From what I can see, I’m on all the original radio versions, so next step will be that upgrade…
I have absolutely no idea what’s happening there, or why. Could it be the ‘wrong’ (incompatible) version of Python? I take it this is with the ‘scripts’ build? Have you, or should you, expand any of the partitions on the SD card?

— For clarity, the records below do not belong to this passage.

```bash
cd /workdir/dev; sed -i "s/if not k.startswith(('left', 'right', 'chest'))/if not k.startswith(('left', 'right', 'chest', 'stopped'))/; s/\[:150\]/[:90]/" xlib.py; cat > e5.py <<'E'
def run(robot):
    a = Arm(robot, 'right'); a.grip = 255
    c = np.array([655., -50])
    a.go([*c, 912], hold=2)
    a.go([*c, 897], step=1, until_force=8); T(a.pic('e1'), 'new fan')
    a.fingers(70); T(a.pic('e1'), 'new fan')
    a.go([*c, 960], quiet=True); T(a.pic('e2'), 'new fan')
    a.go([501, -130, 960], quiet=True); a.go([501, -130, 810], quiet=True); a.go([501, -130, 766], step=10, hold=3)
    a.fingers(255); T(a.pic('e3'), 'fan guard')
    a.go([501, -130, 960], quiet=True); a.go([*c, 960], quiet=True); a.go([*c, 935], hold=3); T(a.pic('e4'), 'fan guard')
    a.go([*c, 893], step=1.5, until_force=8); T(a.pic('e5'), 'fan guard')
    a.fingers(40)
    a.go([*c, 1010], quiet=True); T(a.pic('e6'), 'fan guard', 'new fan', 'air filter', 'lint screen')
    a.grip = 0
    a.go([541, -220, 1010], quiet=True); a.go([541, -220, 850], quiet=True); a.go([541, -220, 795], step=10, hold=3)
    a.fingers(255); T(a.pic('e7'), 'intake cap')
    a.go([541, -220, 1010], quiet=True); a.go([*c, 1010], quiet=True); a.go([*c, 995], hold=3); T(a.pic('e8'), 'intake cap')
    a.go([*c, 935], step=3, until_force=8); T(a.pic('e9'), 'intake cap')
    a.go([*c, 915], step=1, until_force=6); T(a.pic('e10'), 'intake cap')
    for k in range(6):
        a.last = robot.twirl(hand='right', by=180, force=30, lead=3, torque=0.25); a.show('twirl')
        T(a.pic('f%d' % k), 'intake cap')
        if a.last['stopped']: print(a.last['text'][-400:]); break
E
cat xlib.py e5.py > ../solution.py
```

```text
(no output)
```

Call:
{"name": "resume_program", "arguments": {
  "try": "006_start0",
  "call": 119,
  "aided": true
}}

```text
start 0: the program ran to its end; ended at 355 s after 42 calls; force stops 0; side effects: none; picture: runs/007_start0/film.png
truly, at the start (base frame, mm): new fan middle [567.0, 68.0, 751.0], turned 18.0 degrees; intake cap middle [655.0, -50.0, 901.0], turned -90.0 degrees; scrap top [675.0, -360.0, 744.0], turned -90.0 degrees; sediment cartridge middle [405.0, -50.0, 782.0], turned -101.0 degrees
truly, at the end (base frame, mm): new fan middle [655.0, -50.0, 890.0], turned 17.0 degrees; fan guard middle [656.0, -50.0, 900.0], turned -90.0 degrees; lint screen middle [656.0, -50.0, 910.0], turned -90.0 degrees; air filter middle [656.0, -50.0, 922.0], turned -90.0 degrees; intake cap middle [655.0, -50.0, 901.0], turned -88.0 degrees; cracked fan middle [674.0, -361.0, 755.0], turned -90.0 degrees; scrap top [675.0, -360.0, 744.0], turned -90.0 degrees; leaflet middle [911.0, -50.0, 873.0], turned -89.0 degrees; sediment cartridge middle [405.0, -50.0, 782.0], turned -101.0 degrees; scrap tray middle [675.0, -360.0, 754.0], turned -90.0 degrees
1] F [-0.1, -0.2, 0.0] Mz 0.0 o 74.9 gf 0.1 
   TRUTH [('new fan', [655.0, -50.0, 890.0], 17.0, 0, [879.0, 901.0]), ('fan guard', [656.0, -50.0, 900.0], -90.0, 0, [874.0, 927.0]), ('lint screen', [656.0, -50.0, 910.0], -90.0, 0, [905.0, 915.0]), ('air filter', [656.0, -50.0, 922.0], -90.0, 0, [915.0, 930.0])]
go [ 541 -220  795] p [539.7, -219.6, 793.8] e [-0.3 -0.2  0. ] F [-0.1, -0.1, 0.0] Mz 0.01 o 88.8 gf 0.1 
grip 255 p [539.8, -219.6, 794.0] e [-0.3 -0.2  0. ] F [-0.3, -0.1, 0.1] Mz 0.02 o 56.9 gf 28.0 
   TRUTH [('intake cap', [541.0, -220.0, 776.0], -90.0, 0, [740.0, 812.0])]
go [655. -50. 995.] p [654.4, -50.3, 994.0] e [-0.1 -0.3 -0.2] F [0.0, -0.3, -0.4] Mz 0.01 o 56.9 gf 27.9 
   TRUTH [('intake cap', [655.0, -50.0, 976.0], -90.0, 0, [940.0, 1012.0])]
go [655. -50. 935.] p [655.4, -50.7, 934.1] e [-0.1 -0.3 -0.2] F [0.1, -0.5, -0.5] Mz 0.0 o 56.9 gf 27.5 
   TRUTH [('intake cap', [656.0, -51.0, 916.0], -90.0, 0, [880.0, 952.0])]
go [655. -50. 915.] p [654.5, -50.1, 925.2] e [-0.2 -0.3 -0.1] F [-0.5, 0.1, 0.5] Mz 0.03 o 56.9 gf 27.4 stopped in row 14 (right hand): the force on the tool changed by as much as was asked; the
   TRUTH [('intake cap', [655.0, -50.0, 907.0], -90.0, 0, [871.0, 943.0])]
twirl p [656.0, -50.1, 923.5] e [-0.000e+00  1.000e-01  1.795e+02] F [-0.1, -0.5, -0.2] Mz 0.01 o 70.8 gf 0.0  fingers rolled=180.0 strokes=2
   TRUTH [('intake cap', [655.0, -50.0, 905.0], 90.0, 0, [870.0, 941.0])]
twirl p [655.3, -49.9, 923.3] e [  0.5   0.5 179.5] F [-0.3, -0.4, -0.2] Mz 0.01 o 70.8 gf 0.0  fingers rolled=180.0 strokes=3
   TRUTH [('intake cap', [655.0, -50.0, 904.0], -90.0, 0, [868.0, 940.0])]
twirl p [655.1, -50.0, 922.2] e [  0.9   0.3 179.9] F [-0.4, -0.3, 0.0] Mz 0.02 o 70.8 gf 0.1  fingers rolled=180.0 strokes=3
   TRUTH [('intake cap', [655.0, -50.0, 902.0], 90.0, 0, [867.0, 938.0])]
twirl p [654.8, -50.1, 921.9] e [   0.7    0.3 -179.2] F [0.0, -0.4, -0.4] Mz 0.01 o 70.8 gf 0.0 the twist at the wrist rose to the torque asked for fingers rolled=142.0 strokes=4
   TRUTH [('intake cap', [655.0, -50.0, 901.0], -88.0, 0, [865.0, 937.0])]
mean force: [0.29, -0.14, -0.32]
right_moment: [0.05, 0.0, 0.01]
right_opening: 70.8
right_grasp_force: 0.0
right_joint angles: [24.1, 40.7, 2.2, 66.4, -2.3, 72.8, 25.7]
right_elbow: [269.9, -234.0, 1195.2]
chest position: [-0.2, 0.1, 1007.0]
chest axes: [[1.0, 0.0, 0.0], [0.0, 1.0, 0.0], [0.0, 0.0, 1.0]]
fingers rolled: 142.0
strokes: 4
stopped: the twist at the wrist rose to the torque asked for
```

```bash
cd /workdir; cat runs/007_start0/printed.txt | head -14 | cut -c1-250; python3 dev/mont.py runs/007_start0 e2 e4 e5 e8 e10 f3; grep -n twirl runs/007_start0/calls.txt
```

I have the Feb 24 version SD download running on a very old (pre-WiFi) RPi fitted with a WiFi dongle, with no problems. The version you built should be the same. Note: you need to rename the zero length file, with today’s date as its name, to emonSD-01Feb24 or you’ll have trouble if/when you come to update it. (See Newest emonSD release? - #6 by Robert.Wall)
The clue to “Could not install…” is [Errno 28] No space left on device so the partition it wants to install it on is full (or when it tries to unzip, it’s full).
I suspect you’re wasting your time with restoring until you get a running ‘off the shelf’ version.
pip is trying to unzip into /var/tmp or /tmp, I forget which. On the emonPi both of these are tmpfs (RAM-based) filesystems to save wear on the SD card. You can temporarily (until next reboot) increase the size of the filesystem with something like mount -o remount,size=300M /tmp (or /var/tmp, as I say I can’t remember). Or there is a variable to tell pip which TMP space to use, so you could google for that. Good luck!